The heart needs oxygen, too. The blood pumping through the chambers of the heart is not enough to deliver the oxygen that the heart needs. The heart requires a special set of blood vessels, called the coronary arteries, that surround the heart and penetrate into the heart muscle. As the heart beats faster during exercise, the heart needs more blood to course through these coronary arteries and deliver oxygen to the heart.
 
When people have coronary artery disease, like atherosclerosis of the coronary arteries, the walls of those arteries are damaged and partially blocked (full blockage is a myocardial infarction or heart attack). These partially blocked coronary arteries may not cause too much trouble when the patient is at rest, but when the body is exerted, the heart gears up to meet the demand, and the blood pumping through those diseased coronary arteries is not enough. Lack of blood flow to the heart causes a rather unique squeezing pain in the chest known as angina or anginal chest pain.
 
This biological process is the basis for the cardiac treadmill stress test. The patient undergoing a treadmill stress test is hooked up to an EKG (electrocardiogram; ECG) machine and made to walk or run on the treadmill for a certain period of time. As the body begins exercising, the oxygen demands on the body are increased and the heart needs more oxygen (blood flow).
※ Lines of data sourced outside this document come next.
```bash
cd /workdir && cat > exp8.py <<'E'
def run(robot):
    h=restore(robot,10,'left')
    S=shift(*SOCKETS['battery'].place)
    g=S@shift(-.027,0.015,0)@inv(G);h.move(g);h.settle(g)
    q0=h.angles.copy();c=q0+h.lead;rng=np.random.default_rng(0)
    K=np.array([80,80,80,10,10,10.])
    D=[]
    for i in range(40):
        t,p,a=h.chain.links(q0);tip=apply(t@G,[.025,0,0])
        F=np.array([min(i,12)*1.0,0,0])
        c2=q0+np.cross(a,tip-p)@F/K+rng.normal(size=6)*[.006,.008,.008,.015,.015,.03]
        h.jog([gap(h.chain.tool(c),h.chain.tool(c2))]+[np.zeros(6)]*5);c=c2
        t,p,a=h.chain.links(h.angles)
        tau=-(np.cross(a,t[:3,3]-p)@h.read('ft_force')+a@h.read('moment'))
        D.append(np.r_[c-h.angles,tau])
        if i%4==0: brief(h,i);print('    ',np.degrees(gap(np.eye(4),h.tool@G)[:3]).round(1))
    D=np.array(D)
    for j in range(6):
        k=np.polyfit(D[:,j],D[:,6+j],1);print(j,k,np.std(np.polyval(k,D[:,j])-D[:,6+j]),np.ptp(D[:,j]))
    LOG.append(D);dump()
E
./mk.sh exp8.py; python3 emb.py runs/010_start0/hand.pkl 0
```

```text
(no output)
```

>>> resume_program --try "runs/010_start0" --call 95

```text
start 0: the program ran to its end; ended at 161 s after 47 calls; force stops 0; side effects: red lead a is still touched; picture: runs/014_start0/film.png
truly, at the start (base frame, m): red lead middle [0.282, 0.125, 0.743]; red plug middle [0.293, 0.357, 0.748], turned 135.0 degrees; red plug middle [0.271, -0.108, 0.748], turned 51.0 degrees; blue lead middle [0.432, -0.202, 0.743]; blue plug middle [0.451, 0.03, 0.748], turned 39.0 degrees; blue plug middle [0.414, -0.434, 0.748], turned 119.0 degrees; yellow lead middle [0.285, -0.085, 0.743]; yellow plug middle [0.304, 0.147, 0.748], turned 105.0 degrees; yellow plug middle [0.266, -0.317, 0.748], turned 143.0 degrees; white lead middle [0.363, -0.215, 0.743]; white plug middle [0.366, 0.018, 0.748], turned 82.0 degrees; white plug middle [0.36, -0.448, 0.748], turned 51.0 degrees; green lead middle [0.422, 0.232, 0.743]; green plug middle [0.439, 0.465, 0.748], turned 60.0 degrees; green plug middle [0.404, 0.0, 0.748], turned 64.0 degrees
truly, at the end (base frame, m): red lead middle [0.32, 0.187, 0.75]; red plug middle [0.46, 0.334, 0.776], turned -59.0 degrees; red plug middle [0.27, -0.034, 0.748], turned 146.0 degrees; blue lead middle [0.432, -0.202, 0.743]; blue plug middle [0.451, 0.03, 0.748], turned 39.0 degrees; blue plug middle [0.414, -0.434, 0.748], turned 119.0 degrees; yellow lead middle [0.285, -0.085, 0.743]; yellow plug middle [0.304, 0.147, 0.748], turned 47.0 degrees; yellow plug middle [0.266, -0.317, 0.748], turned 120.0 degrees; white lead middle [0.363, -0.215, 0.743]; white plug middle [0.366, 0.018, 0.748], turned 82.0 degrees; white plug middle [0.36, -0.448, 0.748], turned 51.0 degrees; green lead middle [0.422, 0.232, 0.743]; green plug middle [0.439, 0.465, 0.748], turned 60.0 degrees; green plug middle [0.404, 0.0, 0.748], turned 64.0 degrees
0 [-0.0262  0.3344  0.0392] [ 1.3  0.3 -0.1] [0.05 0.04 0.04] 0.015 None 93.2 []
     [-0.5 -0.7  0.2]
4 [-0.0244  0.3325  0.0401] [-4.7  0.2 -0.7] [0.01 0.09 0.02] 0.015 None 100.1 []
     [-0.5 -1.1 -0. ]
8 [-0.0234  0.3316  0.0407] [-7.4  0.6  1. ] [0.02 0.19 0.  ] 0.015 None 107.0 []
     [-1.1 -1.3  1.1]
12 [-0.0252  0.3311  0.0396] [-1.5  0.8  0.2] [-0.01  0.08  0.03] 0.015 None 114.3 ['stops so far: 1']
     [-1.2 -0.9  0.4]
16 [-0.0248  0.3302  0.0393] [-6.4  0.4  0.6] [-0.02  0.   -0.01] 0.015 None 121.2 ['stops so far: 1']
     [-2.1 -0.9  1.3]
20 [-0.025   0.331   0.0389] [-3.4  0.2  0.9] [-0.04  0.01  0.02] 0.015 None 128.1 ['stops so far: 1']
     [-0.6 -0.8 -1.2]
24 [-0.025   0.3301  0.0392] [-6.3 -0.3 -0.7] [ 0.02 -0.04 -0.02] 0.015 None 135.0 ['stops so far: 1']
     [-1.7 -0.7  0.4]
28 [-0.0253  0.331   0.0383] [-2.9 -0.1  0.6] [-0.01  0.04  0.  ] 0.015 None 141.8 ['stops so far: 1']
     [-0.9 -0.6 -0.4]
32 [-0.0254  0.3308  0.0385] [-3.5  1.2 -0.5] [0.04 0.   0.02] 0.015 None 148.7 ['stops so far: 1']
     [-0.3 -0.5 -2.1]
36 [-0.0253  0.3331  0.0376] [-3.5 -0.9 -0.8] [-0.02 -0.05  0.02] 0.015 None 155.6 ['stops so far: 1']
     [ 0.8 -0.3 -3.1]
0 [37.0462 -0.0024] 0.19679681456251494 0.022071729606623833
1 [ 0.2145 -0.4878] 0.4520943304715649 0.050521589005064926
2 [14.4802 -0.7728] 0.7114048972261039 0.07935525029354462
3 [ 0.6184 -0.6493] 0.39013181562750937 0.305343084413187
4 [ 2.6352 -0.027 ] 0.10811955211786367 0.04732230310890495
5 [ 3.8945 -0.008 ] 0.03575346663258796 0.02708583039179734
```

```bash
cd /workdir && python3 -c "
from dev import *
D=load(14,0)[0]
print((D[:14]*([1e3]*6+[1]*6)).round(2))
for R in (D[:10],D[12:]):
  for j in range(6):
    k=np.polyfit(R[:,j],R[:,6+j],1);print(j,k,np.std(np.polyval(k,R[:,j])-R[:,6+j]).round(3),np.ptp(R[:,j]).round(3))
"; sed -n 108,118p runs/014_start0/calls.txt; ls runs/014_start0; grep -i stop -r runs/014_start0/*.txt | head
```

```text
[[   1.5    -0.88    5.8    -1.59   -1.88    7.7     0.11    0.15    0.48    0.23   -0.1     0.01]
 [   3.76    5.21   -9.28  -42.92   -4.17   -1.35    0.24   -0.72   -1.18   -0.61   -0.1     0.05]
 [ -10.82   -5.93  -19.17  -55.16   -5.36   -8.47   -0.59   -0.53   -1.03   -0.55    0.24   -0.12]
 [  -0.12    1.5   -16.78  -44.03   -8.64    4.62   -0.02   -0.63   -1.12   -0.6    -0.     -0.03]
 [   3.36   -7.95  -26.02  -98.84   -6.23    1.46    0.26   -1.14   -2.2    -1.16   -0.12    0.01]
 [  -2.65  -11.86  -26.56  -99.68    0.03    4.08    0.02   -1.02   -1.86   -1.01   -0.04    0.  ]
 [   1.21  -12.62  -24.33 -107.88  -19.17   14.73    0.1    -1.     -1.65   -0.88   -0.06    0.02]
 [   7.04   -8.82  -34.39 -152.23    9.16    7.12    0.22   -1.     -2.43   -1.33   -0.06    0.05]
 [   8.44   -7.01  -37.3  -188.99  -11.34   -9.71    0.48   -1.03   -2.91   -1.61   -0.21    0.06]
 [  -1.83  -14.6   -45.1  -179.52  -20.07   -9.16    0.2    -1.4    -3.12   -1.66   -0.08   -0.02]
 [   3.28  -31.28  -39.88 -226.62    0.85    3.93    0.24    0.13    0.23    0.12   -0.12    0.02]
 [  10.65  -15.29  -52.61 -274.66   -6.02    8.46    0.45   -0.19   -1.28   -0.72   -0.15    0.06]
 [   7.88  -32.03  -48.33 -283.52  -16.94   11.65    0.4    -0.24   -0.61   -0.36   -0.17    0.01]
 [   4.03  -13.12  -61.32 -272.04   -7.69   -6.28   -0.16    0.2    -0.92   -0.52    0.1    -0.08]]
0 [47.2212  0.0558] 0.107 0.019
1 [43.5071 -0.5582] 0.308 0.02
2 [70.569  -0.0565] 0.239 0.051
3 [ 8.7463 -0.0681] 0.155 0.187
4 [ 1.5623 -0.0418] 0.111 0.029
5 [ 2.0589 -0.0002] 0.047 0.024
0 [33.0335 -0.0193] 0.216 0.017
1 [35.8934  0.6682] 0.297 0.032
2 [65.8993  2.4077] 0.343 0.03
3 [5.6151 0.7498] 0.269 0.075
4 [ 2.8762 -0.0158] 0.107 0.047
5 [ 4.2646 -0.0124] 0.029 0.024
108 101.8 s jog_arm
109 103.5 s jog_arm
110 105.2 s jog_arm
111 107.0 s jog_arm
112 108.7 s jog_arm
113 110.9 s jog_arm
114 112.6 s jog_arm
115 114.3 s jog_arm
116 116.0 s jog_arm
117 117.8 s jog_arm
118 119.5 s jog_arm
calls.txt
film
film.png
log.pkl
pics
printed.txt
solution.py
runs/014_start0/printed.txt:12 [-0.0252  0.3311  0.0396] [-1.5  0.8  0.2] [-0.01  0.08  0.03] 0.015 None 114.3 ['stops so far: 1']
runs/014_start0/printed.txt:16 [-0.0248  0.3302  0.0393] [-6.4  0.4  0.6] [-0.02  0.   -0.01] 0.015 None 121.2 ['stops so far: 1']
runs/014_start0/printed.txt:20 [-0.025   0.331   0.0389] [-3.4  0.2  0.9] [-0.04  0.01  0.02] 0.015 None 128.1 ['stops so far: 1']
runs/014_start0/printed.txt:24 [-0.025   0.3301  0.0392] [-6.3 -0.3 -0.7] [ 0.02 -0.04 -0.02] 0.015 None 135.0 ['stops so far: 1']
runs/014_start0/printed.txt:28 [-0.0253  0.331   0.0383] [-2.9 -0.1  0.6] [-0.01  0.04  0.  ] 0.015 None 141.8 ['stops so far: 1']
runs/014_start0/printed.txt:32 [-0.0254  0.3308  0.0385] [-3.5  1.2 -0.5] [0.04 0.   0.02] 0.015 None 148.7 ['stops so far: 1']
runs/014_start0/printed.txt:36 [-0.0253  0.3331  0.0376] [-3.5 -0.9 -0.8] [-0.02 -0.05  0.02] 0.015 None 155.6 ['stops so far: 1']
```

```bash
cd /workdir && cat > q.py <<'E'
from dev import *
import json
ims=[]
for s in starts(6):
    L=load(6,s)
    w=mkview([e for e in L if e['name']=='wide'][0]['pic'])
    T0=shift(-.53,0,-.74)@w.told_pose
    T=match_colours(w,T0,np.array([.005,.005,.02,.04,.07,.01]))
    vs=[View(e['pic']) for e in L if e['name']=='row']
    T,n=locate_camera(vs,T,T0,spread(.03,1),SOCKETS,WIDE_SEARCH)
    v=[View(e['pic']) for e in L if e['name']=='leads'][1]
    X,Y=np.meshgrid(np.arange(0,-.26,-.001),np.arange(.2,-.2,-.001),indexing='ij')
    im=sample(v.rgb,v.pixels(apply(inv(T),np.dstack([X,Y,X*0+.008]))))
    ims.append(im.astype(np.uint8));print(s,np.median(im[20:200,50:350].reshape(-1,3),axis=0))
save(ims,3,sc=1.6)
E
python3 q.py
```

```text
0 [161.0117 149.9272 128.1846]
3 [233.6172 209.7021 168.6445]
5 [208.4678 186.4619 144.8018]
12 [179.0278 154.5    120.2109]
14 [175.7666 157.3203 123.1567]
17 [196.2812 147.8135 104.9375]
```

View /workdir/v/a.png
People with coronary artery disease undergoing an exercise stress test often will experience a cardiac chest pain because blood flow to the heart cannot keep up with demand. Also, when the heart is not getting the blood/oxygen that it needs, there are characteristic changes that can be seen on the EKG.
 
If certain EKG changes occur and/or the patient experiences cardiac chest pain, the test is stopped immediately. In this case the person is said to have had a positive cardiac treadmill stress test. A positive treadmill stress test allows doctors to consider other diagnostic and treatment options like coronary angioplasty and/or stenting.
 
There are other forms of cardiac stress tests that use medications to stimulate the heart and simulate exercise. These chemical stress tests do a reasonable job in diagnosing some coronary artery disease though they are not as sensitive as an exercise treadmill stress test. Of course patients that are handicapped or cannot otherwise exercise should have a chemical stress test when needed. However, if a patient is capable of performing even moderate exercise on a treadmill, then a treadmill stress test is the better choice, diagnostically.